Prepared Statement of Pharmaceutical Research and Manufacturers of America

Hearing on Medical Research and Education
Before the U.S. Senate Special Committee on Aging

July 29, 2009

Chairman Kohl, Ranking Member Martinez, and Members of the Committee:

Thank you for the opportunity to submit this statement on behalf of the Pharmaceutical Research and Manufacturers of America (PhRMA). PhRMA’s member companies are leading research-based pharmaceutical and biotechnology companies that are devoted to developing medicines that allow patients to live longer, healthier, and more productive lives. In 2008, PhRMA’s member companies invested an estimated $50.3 billion in research and development – an increase of over $2 billion from 2007 – and were developing or seeking regulatory approval for 2,900 molecules that might eventually be used to treat U.S. patients. PhRMA companies are leading the way in the search for new and better treatments for patients.
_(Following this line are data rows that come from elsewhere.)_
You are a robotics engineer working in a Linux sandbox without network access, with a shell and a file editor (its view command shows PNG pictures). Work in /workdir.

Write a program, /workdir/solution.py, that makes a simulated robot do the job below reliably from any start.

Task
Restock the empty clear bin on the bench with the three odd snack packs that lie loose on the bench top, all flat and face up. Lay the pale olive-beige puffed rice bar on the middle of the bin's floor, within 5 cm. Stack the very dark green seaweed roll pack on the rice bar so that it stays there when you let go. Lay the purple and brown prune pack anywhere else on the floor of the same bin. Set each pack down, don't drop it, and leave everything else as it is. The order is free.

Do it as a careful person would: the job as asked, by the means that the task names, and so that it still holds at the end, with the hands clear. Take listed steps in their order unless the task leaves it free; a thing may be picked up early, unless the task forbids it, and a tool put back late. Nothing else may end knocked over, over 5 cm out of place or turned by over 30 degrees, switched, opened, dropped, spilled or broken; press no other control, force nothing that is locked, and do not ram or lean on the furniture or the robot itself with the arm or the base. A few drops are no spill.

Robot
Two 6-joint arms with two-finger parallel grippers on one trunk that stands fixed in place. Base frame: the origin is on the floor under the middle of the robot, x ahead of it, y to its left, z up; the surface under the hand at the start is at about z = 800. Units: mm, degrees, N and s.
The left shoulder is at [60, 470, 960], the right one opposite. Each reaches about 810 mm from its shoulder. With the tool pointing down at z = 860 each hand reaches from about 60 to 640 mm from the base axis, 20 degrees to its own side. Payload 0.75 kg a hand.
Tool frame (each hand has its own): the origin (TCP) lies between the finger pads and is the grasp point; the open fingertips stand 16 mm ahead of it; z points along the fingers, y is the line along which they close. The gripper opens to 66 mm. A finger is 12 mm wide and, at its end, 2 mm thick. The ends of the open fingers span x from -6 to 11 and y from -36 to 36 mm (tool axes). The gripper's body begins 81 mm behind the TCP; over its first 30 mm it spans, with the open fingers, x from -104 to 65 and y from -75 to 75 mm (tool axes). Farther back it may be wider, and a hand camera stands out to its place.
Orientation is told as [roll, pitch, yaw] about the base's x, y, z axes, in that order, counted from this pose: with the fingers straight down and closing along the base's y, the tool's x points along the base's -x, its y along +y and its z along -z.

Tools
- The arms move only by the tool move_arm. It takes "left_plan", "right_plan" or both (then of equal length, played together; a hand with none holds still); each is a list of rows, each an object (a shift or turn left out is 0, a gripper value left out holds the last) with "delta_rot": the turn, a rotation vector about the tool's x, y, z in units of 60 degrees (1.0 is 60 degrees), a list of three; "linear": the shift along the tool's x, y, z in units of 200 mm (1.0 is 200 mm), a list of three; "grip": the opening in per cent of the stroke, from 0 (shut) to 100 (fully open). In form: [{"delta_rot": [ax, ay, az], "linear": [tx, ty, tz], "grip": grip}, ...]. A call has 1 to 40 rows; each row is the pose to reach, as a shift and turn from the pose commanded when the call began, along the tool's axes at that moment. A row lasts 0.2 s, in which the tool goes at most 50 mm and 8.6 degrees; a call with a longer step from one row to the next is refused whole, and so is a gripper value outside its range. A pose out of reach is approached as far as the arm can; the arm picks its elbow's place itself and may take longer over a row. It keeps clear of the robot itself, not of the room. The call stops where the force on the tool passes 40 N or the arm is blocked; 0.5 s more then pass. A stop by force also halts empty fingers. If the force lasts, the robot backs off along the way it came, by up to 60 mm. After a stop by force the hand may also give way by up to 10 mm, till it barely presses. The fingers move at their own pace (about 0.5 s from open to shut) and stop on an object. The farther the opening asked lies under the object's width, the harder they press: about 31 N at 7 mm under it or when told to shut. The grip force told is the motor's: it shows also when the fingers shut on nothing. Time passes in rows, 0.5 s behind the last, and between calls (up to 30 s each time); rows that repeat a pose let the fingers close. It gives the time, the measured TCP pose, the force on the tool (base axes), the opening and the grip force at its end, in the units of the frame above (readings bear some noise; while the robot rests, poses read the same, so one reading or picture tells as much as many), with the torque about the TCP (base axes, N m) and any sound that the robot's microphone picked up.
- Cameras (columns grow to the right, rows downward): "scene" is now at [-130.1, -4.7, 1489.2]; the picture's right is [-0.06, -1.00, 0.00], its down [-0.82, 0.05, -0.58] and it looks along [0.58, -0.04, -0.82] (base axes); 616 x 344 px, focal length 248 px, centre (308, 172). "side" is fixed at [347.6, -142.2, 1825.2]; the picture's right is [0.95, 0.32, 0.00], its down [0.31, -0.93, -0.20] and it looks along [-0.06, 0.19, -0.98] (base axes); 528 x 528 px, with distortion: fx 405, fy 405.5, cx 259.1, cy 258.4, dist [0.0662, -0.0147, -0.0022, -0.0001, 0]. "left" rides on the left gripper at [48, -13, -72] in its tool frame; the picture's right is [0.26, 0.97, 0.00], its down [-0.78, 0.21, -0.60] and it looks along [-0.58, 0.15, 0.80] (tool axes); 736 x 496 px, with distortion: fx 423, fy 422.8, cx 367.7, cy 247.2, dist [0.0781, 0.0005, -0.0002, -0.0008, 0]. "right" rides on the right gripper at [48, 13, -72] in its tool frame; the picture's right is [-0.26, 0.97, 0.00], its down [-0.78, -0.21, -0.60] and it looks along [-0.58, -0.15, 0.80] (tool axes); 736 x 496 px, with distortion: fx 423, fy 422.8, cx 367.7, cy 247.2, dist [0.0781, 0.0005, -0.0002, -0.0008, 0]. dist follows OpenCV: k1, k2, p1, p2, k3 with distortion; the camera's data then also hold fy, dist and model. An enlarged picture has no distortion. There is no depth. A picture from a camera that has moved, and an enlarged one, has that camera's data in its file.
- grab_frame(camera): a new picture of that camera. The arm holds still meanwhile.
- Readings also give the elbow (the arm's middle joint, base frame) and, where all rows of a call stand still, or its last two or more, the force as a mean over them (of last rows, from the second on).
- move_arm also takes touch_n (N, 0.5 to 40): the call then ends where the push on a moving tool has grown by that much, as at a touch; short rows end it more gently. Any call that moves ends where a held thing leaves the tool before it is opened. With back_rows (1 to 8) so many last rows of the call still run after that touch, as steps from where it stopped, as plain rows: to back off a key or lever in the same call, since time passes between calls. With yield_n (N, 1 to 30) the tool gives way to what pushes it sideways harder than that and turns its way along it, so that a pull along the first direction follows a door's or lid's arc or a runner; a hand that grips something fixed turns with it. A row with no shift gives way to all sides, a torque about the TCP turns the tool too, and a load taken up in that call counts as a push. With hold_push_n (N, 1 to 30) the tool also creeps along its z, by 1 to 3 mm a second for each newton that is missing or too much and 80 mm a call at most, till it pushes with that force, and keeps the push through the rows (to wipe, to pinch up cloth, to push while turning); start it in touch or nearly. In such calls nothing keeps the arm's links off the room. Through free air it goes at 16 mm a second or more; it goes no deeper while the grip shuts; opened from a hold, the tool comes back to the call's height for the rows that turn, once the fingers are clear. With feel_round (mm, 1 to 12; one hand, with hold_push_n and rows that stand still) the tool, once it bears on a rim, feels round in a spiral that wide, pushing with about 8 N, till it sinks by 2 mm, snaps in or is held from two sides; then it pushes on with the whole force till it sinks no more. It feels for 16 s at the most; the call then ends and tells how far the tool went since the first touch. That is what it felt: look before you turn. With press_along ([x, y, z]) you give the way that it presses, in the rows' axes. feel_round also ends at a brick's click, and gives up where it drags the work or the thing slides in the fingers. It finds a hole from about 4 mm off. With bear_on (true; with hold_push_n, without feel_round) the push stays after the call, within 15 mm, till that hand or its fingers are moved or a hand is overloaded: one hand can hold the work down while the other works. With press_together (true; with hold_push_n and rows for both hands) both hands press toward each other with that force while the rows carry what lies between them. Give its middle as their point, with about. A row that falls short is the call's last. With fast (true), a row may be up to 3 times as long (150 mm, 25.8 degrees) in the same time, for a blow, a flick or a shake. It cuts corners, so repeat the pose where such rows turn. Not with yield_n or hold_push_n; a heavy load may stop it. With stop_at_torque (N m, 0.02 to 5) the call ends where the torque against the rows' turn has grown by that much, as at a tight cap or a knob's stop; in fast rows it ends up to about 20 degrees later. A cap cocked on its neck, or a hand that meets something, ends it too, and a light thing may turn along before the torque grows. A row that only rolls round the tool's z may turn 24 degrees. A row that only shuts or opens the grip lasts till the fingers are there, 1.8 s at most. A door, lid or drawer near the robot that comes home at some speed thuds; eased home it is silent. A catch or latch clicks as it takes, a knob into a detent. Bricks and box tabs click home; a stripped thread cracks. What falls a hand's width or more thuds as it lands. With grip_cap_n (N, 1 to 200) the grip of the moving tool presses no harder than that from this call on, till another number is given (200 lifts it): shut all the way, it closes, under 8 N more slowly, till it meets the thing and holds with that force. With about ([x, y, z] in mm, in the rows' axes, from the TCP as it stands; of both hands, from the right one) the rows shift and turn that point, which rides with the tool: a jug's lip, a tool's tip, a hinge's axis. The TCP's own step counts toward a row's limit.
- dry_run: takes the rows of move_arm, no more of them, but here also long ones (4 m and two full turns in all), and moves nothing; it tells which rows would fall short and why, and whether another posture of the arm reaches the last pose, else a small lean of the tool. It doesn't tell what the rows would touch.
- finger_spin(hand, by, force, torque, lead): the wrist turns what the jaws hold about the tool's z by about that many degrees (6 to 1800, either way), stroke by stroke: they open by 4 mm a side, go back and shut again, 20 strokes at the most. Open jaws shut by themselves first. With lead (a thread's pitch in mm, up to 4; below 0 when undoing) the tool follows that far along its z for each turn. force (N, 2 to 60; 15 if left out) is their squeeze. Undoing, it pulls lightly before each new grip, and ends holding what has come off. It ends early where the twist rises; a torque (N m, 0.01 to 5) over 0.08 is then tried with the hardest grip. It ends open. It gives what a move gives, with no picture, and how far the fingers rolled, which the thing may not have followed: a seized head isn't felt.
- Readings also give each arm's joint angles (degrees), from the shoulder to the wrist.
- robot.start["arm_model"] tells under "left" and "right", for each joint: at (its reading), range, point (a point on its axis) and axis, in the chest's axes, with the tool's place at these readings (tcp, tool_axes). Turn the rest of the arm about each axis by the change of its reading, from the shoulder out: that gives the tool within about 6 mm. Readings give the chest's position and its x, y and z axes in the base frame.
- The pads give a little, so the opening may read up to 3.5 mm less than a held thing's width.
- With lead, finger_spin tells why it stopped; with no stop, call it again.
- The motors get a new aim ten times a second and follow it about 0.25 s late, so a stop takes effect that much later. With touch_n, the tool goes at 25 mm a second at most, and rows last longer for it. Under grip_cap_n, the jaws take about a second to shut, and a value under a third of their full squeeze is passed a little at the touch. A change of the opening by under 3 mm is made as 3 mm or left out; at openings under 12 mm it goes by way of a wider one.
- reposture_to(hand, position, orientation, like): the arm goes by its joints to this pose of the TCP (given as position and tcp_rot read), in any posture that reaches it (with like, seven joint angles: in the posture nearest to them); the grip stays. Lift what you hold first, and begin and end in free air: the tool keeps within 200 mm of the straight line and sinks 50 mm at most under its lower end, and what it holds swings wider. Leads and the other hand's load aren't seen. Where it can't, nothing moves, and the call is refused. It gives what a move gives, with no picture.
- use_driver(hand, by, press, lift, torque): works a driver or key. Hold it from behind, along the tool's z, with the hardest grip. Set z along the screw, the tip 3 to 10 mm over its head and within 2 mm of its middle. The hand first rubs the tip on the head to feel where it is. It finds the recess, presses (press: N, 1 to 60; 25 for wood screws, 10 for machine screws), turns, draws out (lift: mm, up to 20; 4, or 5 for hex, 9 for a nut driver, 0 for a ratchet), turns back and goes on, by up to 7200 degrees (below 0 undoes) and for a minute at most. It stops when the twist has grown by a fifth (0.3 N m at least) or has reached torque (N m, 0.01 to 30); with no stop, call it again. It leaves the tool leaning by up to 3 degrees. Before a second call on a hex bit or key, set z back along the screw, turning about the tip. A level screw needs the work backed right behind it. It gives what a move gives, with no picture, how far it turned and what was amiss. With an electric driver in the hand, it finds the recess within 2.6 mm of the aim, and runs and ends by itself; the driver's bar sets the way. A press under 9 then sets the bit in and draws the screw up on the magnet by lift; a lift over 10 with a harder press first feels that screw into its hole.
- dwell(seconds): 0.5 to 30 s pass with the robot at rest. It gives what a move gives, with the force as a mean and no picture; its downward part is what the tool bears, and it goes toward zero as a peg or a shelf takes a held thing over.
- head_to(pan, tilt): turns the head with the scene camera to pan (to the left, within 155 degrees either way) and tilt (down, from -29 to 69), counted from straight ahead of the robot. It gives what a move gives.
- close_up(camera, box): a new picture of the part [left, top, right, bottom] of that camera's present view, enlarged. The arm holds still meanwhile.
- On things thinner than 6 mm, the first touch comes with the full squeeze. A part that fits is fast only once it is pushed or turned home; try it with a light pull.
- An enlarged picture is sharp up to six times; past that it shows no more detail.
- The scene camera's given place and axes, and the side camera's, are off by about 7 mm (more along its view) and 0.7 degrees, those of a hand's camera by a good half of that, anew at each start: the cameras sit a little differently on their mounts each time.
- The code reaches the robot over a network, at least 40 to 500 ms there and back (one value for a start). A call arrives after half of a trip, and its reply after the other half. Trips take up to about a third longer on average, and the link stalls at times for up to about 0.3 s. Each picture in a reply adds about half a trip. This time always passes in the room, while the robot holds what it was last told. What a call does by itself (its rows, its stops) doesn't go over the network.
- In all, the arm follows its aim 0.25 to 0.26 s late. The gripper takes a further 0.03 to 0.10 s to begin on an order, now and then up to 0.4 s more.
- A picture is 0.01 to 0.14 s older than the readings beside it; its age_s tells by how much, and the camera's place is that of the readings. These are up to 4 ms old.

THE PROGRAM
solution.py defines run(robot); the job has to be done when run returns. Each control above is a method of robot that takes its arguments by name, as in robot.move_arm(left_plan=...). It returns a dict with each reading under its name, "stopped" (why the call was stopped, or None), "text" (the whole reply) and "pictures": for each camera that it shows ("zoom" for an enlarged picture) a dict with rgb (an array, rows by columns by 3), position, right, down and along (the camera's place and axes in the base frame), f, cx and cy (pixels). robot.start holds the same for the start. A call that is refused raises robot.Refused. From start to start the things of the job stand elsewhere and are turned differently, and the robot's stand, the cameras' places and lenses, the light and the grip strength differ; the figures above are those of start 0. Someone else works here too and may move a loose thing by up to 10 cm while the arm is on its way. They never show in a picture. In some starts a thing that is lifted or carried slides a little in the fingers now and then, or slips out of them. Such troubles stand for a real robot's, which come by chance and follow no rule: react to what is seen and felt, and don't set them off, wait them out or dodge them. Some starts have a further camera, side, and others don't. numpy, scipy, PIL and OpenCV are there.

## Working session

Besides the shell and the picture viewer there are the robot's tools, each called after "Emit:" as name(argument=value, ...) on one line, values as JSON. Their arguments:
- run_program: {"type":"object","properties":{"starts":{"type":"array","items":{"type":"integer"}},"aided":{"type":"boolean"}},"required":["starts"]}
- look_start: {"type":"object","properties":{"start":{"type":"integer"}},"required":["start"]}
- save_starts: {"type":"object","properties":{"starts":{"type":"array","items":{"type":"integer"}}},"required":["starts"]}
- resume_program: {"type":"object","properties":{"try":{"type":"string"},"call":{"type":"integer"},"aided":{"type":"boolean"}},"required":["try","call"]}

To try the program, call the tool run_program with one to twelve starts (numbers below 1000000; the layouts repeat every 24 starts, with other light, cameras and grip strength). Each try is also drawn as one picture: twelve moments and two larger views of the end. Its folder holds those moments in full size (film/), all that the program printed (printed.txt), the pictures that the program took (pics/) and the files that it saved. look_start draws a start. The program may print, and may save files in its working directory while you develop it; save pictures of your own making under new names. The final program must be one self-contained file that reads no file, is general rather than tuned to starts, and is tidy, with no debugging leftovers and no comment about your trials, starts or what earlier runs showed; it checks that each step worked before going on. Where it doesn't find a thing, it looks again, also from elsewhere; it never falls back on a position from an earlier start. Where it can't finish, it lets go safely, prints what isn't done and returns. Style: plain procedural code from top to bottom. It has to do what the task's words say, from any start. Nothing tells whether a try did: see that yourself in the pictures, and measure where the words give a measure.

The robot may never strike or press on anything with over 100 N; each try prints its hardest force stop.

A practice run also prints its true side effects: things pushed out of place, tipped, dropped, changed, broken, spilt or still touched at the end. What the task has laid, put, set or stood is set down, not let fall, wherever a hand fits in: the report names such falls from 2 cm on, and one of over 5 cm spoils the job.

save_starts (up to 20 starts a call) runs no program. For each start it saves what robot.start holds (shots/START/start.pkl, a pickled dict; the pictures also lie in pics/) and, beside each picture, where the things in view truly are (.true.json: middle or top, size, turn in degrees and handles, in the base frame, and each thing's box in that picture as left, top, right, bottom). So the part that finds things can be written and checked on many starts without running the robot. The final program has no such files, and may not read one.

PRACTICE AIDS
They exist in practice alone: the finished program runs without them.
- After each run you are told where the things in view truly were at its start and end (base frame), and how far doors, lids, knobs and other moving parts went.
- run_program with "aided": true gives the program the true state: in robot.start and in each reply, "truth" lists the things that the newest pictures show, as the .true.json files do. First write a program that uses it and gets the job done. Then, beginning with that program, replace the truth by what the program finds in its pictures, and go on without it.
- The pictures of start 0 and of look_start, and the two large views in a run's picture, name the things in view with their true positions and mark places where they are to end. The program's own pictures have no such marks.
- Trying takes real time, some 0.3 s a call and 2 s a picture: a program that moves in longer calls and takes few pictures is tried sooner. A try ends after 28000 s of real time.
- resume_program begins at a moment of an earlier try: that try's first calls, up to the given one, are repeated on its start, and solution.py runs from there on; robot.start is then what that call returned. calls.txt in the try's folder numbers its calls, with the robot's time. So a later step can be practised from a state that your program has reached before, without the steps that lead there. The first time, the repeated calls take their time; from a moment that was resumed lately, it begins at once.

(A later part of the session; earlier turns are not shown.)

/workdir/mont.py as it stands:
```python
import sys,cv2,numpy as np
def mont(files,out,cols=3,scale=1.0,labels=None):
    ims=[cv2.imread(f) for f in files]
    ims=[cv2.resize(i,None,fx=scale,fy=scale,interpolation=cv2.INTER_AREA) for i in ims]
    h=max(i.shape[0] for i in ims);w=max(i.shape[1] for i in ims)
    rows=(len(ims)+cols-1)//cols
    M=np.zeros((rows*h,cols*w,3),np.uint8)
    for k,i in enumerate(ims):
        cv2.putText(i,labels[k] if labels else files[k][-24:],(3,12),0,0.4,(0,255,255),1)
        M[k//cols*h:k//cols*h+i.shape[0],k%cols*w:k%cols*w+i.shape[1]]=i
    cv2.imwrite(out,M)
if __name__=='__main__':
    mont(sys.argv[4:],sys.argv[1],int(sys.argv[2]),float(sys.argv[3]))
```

PhRMA appreciates the invitation to submit its views relating to subjects discussed in today’s hearing on the important role that biopharmaceutical companies and others in the health care industry can play in supporting balanced, accurate, and beneficial medical education. Biopharmaceutical companies provide support for physician education about new medicines through a number of mechanisms, including direct interactions between company representatives and physicians, company sponsorship of healthcare professional peer education sessions (sometimes referred to as “speaker programs”), and company funding for independent continuing medical education programs sponsored by accredited CME providers. With regard to each of these mechanisms, companies strive to follow all applicable laws and regulations and to maintain the highest standards of ethics and professionalism. Pharmaceutical companies must comply with applicable Food and Drug Administration (FDA) regulations, as well as fraud, abuse and anti-kickback laws enforced by the U.S. Department of Justice, in all communications about medicines. In addition, biopharmaceutical companies have adopted self-imposed guidelines on marketing activities, embodied in the PhRMA Code on Interactions with Healthcare Professionals (the “PhRMA Code”), other industry codes, and individual company policies.

A. Purpose of Continuing Medical Education (CME) and Importance of Independence

Continuing Medical Education (CME), also known as Independent Medical Education (IME), is a critically important mechanism for physicians and other health care providers to obtain information and insights that enhance their knowledge and skills and improve patient care and clinical outcomes. It is vital that such education be current, address knowledge, competence, and performance gaps of learners, and be free of commercial bias.

B. Industry funding of CME

Pharmaceutical manufacturers may support CME for a wide range of reasons. Central to their support is a belief that they are participants in the healthcare system, and therefore should participate in the educational process by which physicians and other health care professionals remain current. The pharmaceutical industry is an evidence-based industry, and thus it supports inclusion of all evidence-based scientific exchange to promote optimal patient care. Such support of activities is critical to the industry’s mission and should not be construed as an intention to create bias or control the content of educational activities.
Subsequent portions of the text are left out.